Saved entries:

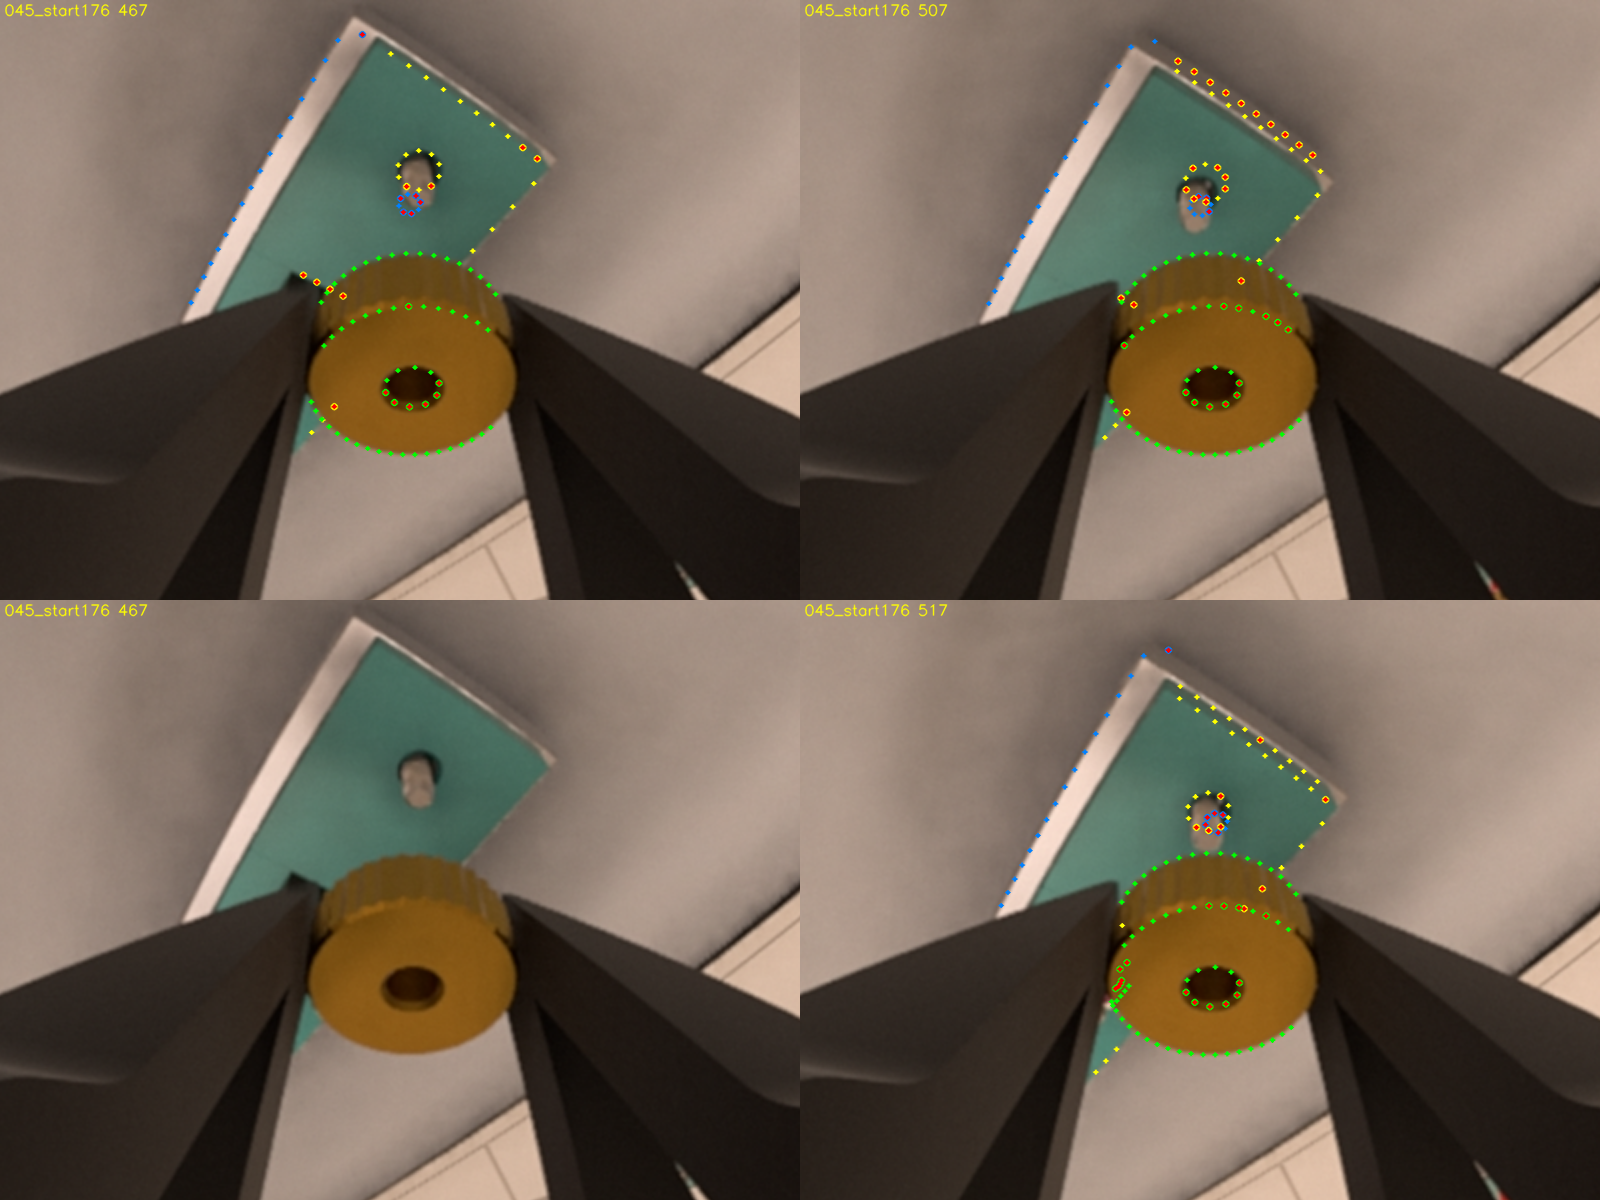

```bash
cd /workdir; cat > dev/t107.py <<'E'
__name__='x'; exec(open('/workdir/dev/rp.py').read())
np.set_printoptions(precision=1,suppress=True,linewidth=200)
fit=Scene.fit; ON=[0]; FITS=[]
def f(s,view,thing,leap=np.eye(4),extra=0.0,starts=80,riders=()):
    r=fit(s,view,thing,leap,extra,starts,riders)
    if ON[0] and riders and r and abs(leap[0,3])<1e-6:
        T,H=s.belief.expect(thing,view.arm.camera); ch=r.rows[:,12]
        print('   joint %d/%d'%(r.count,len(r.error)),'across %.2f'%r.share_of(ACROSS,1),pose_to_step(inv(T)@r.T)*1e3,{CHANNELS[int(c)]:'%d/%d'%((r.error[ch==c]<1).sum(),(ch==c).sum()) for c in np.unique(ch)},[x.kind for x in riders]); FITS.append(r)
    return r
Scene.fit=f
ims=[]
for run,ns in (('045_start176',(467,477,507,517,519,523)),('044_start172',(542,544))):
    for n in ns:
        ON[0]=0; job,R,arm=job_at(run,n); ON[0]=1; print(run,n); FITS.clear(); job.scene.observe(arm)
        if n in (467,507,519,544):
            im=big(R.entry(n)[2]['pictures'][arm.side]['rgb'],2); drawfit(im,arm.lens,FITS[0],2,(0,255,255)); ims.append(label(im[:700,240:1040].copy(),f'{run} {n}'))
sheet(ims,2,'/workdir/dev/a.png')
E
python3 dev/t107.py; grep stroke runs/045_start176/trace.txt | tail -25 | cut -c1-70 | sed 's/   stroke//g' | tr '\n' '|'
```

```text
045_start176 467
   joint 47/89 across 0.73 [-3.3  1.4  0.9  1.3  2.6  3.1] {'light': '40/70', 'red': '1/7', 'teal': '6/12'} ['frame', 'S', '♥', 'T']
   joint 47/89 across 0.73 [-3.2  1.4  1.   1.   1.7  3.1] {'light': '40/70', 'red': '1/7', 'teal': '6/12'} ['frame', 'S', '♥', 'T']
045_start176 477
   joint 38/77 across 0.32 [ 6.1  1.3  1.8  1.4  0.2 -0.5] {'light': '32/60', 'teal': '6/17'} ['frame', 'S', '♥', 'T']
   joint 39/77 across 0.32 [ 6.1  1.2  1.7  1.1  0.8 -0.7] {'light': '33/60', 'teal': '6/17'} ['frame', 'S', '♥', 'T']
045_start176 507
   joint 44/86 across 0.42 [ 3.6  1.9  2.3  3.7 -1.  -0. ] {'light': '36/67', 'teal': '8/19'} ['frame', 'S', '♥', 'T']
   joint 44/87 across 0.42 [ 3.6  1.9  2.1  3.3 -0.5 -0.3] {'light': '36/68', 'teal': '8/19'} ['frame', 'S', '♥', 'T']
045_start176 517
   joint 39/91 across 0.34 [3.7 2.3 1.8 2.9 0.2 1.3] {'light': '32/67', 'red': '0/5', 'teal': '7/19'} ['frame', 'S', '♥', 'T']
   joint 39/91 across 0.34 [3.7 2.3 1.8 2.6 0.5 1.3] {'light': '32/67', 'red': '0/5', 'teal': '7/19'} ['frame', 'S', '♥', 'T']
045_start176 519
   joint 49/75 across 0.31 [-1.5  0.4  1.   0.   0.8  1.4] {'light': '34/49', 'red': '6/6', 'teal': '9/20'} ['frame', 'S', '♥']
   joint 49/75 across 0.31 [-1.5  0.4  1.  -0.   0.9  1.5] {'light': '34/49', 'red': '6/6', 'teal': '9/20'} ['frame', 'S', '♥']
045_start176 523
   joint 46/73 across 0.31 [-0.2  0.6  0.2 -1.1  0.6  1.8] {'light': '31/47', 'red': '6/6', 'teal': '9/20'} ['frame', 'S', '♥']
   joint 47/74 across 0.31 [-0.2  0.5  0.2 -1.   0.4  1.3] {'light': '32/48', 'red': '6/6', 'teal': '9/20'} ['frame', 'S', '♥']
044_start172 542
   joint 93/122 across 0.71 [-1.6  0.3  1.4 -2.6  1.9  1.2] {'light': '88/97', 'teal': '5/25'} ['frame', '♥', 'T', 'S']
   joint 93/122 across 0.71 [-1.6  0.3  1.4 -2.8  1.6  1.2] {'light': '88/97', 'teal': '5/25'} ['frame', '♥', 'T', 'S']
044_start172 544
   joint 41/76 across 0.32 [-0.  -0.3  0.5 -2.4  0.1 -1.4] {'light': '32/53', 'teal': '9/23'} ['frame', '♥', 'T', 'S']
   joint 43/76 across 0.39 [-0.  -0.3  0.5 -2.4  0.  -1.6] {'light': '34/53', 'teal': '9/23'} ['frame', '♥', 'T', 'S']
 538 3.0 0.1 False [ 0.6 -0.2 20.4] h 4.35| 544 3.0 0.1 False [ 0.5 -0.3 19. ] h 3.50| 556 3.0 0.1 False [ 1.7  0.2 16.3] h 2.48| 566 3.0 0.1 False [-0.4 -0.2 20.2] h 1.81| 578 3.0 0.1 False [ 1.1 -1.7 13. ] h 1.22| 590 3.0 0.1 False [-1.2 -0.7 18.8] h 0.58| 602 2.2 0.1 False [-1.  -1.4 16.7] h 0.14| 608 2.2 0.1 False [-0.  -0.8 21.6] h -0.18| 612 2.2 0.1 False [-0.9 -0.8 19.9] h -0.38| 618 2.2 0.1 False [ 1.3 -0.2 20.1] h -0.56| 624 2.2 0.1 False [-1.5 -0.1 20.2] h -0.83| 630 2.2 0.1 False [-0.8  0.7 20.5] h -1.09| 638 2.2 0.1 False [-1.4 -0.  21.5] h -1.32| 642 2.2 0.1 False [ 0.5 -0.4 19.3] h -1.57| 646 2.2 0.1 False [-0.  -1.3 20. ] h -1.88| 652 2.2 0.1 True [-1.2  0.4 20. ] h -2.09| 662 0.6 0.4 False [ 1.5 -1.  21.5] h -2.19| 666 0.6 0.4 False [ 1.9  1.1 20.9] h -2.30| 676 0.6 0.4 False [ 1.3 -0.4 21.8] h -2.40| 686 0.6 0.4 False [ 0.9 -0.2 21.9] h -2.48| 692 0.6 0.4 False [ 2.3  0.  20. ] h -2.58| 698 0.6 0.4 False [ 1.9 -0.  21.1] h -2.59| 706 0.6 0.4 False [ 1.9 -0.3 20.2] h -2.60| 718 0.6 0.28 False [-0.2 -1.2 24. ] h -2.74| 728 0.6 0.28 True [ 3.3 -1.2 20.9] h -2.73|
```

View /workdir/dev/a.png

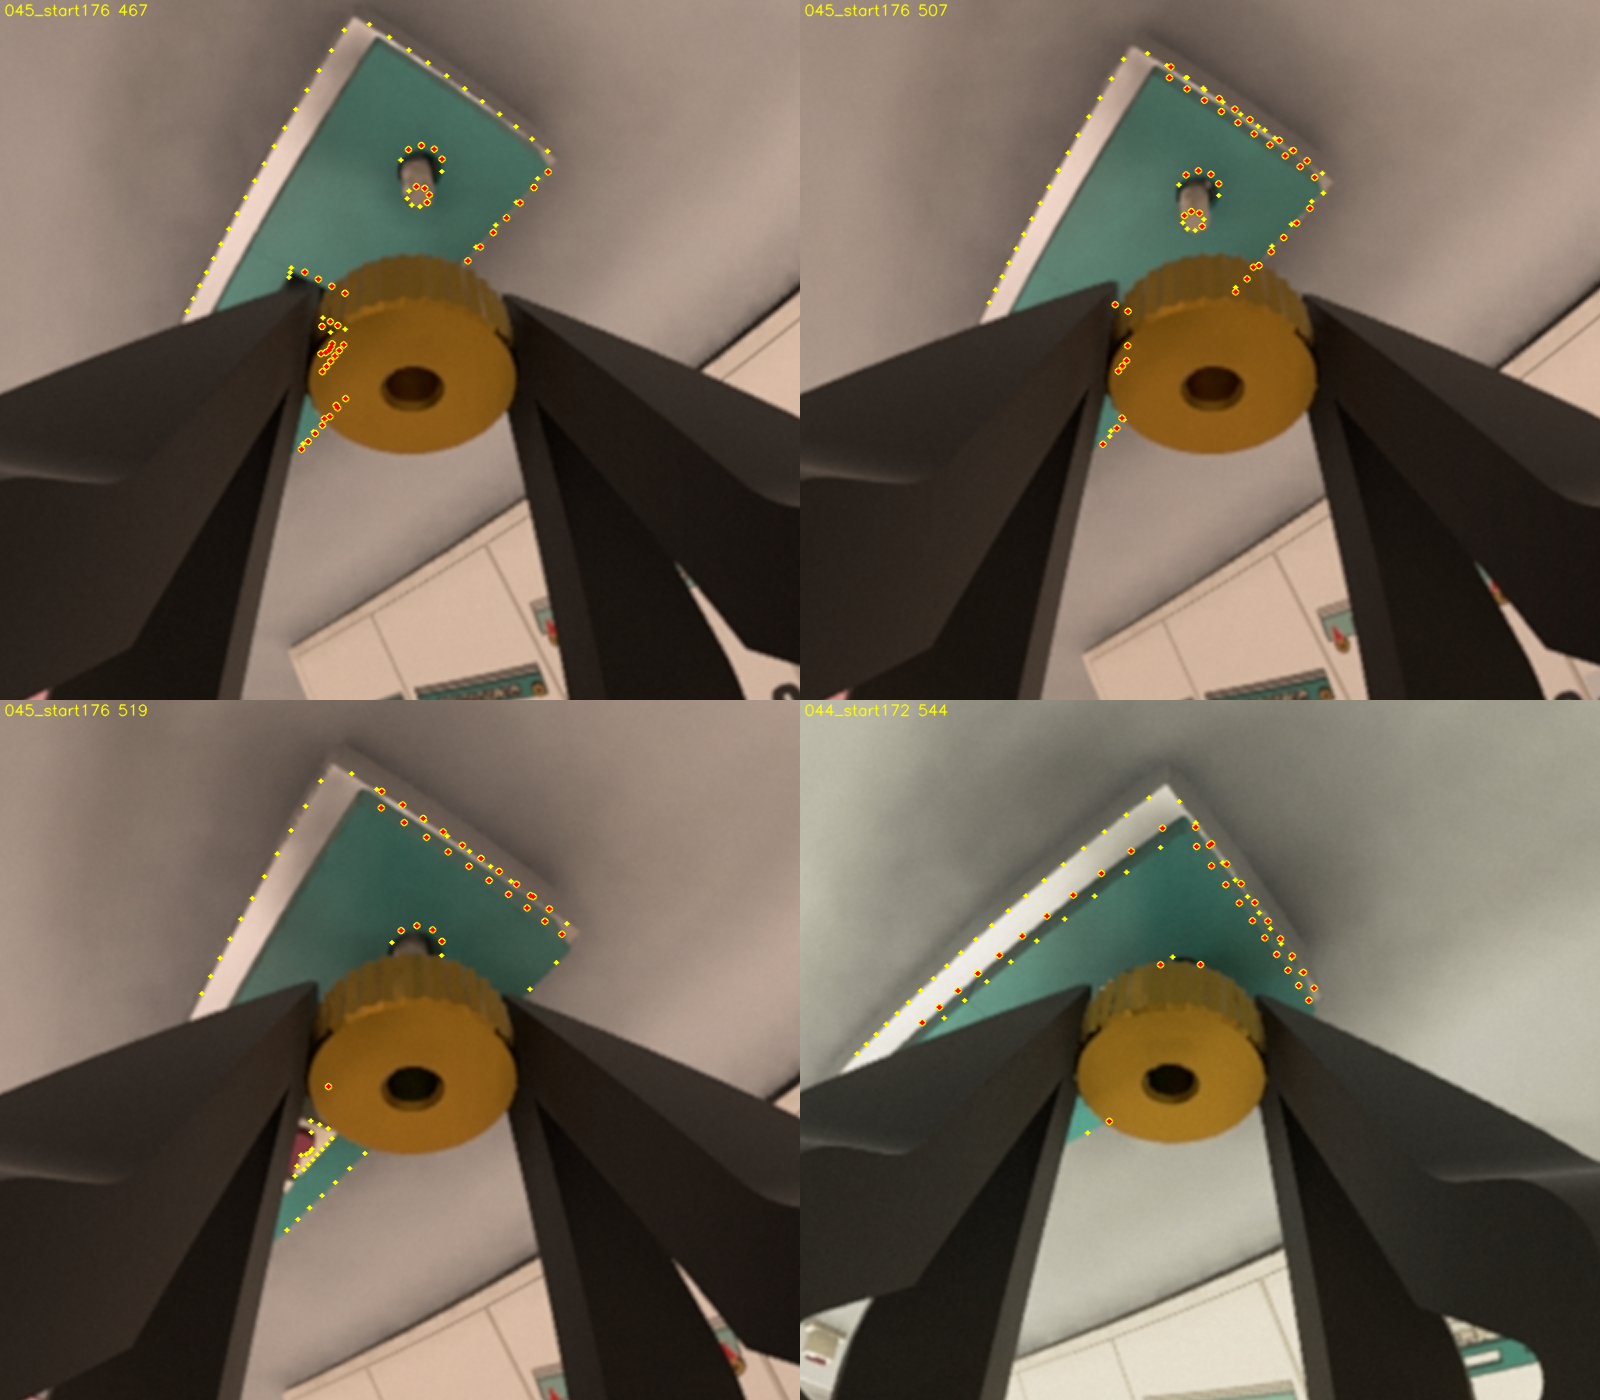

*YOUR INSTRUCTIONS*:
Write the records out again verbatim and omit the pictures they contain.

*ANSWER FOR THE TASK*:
```bash
cd /workdir; cat > dev/t107.py <<'E'
__name__='x'; exec(open('/workdir/dev/rp.py').read())
np.set_printoptions(precision=1,suppress=True,linewidth=200)
fit=Scene.fit; ON=[0]; FITS=[]
def f(s,view,thing,leap=np.eye(4),extra=0.0,starts=80,riders=()):
    r=fit(s,view,thing,leap,extra,starts,riders)
    if ON[0] and riders and r and abs(leap[0,3])<1e-6:
        T,H=s.belief.expect(thing,view.arm.camera); ch=r.rows[:,12]
        print('   joint %d/%d'%(r.count,len(r.error)),'across %.2f'%r.share_of(ACROSS,1),pose_to_step(inv(T)@r.T)*1e3,{CHANNELS[int(c)]:'%d/%d'%((r.error[ch==c]<1).sum(),(ch==c).sum()) for c in np.unique(ch)},[x.kind for x in riders]); FITS.append(r)
    return r
Scene.fit=f
ims=[]
for run,ns in (('045_start176',(467,477,507,517,519,523)),('044_start172',(542,544))):
    for n in ns:
        ON[0]=0; job,R,arm=job_at(run,n); ON[0]=1; print(run,n); FITS.clear(); job.scene.observe(arm)
        if n in (467,507,519,544):
            im=big(R.entry(n)[2]['pictures'][arm.side]['rgb'],2); drawfit(im,arm.lens,FITS[0],2,(0,255,255)); ims.append(label(im[:700,240:1040].copy(),f'{run} {n}'))
sheet(ims,2,'/workdir/dev/a.png')
E
python3 dev/t107.py; grep stroke runs/045_start176/trace.txt | tail -25 | cut -c1-70 | sed 's/   stroke//g' | tr '\n' '|'
```

```text
045_start176 467
   joint 47/89 across 0.73 [-3.3  1.4  0.9  1.3  2.6  3.1] {'light': '40/70', 'red': '1/7', 'teal': '6/12'} ['frame', 'S', '♥', 'T']
   joint 47/89 across 0.73 [-3.2  1.4  1.   1.   1.7  3.1] {'light': '40/70', 'red': '1/7', 'teal': '6/12'} ['frame', 'S', '♥', 'T']
045_start176 477
   joint 38/77 across 0.32 [ 6.1  1.3  1.8  1.4  0.2 -0.5] {'light': '32/60', 'teal': '6/17'} ['frame', 'S', '♥', 'T']
   joint 39/77 across 0.32 [ 6.1  1.2  1.7  1.1  0.8 -0.7] {'light': '33/60', 'teal': '6/17'} ['frame', 'S', '♥', 'T']
045_start176 507
   joint 44/86 across 0.42 [ 3.6  1.9  2.3  3.7 -1.  -0. ] {'light': '36/67', 'teal': '8/19'} ['frame', 'S', '♥', 'T']
   joint 44/87 across 0.42 [ 3.6  1.9  2.1  3.3 -0.5 -0.3] {'light': '36/68', 'teal': '8/19'} ['frame', 'S', '♥', 'T']
045_start176 517
   joint 39/91 across 0.34 [3.7 2.3 1.8 2.9 0.2 1.3] {'light': '32/67', 'red': '0/5', 'teal': '7/19'} ['frame', 'S', '♥', 'T']
   joint 39/91 across 0.34 [3.7 2.3 1.8 2.6 0.5 1.3] {'light': '32/67', 'red': '0/5', 'teal': '7/19'} ['frame', 'S', '♥', 'T']
045_start176 519
   joint 49/75 across 0.31 [-1.5  0.4  1.   0.   0.8  1.4] {'light': '34/49', 'red': '6/6', 'teal': '9/20'} ['frame', 'S', '♥']
   joint 49/75 across 0.31 [-1.5  0.4  1.  -0.   0.9  1.5] {'light': '34/49', 'red': '6/6', 'teal': '9/20'} ['frame', 'S', '♥']
045_start176 523
   joint 46/73 across 0.31 [-0.2  0.6  0.2 -1.1  0.6  1.8] {'light': '31/47', 'red': '6/6', 'teal': '9/20'} ['frame', 'S', '♥']
   joint 47/74 across 0.31 [-0.2  0.5  0.2 -1.   0.4  1.3] {'light': '32/48', 'red': '6/6', 'teal': '9/20'} ['frame', 'S', '♥']
044_start172 542
   joint 93/122 across 0.71 [-1.6  0.3  1.4 -2.6  1.9  1.2] {'light': '88/97', 'teal': '5/25'} ['frame', '♥', 'T', 'S']
   joint 93/122 across 0.71 [-1.6  0.3  1.4 -2.8  1.6  1.2] {'light': '88/97', 'teal': '5/25'} ['frame', '♥', 'T', 'S']
044_start172 544
   joint 41/76 across 0.32 [-0.  -0.3  0.5 -2.4  0.1 -1.4] {'light': '32/53', 'teal': '9/23'} ['frame', '♥', 'T', 'S']
   joint 43/76 across 0.39 [-0.  -0.3  0.5 -2.4  0.  -1.6] {'light': '34/53', 'teal': '9/23'} ['frame', '♥', 'T', 'S']
 538 3.0 0.1 False [ 0.6 -0.2 20.4] h 4.35| 544 3.0 0.1 False [ 0.5 -0.3 19. ] h 3.50| 556 3.0 0.1 False [ 1.7  0.2 16.3] h 2.48| 566 3.0 0.1 False [-0.4 -0.2 20.2] h 1.81| 578 3.0 0.1 False [ 1.1 -1.7 13. ] h 1.22| 590 3.0 0.1 False [-1.2 -0.7 18.8] h 0.58| 602 2.2 0.1 False [-1.  -1.4 16.7] h 0.14| 608 2.2 0.1 False [-0.  -0.8 21.6] h -0.18| 612 2.2 0.1 False [-0.9 -0.8 19.9] h -0.38| 618 2.2 0.1 False [ 1.3 -0.2 20.1] h -0.56| 624 2.2 0.1 False [-1.5 -0.1 20.2] h -0.83| 630 2.2 0.1 False [-0.8  0.7 20.5] h -1.09| 638 2.2 0.1 False [-1.4 -0.  21.5] h -1.32| 642 2.2 0.1 False [ 0.5 -0.4 19.3] h -1.57| 646 2.2 0.1 False [-0.  -1.3 20. ] h -1.88| 652 2.2 0.1 True [-1.2  0.4 20. ] h -2.09| 662 0.6 0.4 False [ 1.5 -1.  21.5] h -2.19| 666 0.6 0.4 False [ 1.9  1.1 20.9] h -2.30| 676 0.6 0.4 False [ 1.3 -0.4 21.8] h -2.40| 686 0.6 0.4 False [ 0.9 -0.2 21.9] h -2.48| 692 0.6 0.4 False [ 2.3  0.  20. ] h -2.58| 698 0.6 0.4 False [ 1.9 -0.  21.1] h -2.59| 706 0.6 0.4 False [ 1.9 -0.3 20.2] h -2.60| 718 0.6 0.28 False [-0.2 -1.2 24. ] h -2.74| 728 0.6 0.28 True [ 3.3 -1.2 20.9] h -2.73|
```

View /workdir/dev/a.png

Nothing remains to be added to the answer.